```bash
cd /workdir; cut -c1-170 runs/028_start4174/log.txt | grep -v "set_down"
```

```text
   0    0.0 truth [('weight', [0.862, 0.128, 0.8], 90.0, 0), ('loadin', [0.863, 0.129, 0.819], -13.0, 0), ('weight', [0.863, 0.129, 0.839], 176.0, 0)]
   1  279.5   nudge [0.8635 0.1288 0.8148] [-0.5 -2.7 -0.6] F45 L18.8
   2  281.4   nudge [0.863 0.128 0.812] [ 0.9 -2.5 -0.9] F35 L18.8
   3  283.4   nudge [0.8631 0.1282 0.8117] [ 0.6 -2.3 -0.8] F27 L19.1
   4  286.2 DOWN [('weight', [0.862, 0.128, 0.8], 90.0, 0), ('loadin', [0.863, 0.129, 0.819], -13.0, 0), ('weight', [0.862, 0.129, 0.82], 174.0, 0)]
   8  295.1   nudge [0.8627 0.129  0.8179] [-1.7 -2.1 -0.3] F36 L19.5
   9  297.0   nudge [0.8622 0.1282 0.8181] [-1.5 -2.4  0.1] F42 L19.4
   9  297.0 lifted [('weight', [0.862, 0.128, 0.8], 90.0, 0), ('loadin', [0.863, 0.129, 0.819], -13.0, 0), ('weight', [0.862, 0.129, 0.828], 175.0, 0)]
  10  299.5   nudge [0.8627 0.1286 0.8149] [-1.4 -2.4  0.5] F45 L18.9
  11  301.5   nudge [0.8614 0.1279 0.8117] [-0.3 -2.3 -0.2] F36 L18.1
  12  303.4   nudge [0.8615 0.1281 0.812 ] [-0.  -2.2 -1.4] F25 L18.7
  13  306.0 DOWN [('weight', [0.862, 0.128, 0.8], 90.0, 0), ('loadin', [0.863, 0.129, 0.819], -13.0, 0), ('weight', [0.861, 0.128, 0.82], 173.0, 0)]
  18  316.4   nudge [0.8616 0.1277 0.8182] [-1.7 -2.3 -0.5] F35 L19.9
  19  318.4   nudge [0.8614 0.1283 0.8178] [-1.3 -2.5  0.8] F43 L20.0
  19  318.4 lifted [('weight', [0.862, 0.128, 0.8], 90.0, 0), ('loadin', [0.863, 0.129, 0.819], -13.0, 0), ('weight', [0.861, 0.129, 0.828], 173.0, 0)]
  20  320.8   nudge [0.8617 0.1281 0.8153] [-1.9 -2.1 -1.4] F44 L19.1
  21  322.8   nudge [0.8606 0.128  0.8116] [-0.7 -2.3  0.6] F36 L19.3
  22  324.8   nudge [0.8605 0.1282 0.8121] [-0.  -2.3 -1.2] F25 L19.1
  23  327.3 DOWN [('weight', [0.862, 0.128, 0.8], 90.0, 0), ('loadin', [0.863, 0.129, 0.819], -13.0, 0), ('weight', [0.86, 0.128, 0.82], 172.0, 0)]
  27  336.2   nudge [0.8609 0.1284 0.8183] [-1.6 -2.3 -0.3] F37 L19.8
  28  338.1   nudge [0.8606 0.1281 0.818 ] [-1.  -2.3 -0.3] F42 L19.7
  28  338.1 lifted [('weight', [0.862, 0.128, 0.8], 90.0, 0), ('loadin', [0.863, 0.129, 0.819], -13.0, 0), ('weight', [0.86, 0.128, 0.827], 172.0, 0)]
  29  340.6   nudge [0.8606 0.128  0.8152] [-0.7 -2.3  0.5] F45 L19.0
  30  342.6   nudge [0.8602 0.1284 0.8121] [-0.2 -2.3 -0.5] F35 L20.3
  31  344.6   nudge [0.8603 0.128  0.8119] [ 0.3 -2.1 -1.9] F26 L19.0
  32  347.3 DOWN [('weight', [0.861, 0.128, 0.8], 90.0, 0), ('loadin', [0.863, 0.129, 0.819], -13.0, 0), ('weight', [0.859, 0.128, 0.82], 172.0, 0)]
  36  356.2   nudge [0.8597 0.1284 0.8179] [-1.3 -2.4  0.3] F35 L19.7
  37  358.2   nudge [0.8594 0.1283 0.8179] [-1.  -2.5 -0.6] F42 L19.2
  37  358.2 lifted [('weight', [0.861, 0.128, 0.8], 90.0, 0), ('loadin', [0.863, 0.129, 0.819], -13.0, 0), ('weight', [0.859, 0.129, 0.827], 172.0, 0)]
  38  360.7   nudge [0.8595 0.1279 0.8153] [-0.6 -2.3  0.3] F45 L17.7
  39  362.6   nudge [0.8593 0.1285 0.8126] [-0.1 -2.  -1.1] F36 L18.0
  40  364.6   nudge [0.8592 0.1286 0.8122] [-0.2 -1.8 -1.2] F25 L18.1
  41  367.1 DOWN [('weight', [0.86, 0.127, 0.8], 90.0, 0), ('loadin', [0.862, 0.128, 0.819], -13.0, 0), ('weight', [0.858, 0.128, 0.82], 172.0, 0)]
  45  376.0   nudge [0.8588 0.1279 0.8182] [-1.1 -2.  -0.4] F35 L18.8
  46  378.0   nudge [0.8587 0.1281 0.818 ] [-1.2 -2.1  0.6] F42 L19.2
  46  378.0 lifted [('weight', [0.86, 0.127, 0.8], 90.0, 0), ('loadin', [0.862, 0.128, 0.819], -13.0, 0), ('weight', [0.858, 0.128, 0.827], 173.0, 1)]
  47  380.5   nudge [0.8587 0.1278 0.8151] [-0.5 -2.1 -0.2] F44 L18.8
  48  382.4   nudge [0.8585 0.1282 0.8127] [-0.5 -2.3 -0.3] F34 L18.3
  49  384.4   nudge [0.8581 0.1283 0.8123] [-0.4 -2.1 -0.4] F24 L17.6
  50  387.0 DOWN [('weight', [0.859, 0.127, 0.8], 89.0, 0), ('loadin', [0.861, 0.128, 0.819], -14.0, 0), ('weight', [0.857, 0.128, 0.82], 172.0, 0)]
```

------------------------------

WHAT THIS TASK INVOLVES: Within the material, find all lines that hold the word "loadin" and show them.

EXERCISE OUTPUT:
   0    0.0 truth [('weight', [0.862, 0.128, 0.8], 90.0, 0), ('loadin', [0.863, 0.129, 0.819], -13.0, 0), ('weight', [0.863, 0.129, 0.839], 176.0, 0)]
   4  286.2 DOWN [('weight', [0.862, 0.128, 0.8], 90.0, 0), ('loadin', [0.863, 0.129, 0.819], -13.0, 0), ('weight', [0.862, 0.129, 0.82], 174.0, 0)]
   9  297.0 lifted [('weight', [0.862, 0.128, 0.8], 90.0, 0), ('loadin', [0.863, 0.129, 0.819], -13.0, 0), ('weight', [0.862, 0.129, 0.828], 175.0, 0)]
  13  306.0 DOWN [('weight', [0.862, 0.128, 0.8], 90.0, 0), ('loadin', [0.863, 0.129, 0.819], -13.0, 0), ('weight', [0.861, 0.128, 0.82], 173.0, 0)]
  19  318.4 lifted [('weight', [0.862, 0.128, 0.8], 90.0, 0), ('loadin', [0.863, 0.129, 0.819], -13.0, 0), ('weight', [0.861, 0.129, 0.828], 173.0, 0)]
  23  327.3 DOWN [('weight', [0.862, 0.128, 0.8], 90.0, 0), ('loadin', [0.863, 0.129, 0.819], -13.0, 0), ('weight', [0.86, 0.128, 0.82], 172.0, 0)]
  28  338.1 lifted [('weight', [0.862, 0.128, 0.8], 90.0, 0), ('loadin', [0.863, 0.129, 0.819], -13.0, 0), ('weight', [0.86, 0.128, 0.827], 172.0, 0)]
  32  347.3 DOWN [('weight', [0.861, 0.128, 0.8], 90.0, 0), ('loadin', [0.863, 0.129, 0.819], -13.0, 0), ('weight', [0.859, 0.128, 0.82], 172.0, 0)]
  37  358.2 lifted [('weight', [0.861, 0.128, 0.8], 90.0, 0), ('loadin', [0.863, 0.129, 0.819], -13.0, 0), ('weight', [0.859, 0.129, 0.827], 172.0, 0)]
  41  367.1 DOWN [('weight', [0.86, 0.127, 0.8], 90.0, 0), ('loadin', [0.862, 0.128, 0.819], -13.0, 0), ('weight', [0.858, 0.128, 0.82], 172.0, 0)]
  46  378.0 lifted [('weight', [0.86, 0.127, 0.8], 90.0, 0), ('loadin', [0.862, 0.128, 0.819], -13.0, 0), ('weight', [0.858, 0.128, 0.827], 173.0, 1)]
  50  387.0 DOWN [('weight', [0.859, 0.127, 0.8], 89.0, 0), ('loadin', [0.861, 0.128, 0.819], -14.0, 0), ('weight', [0.857, 0.128, 0.82], 172.0, 0)]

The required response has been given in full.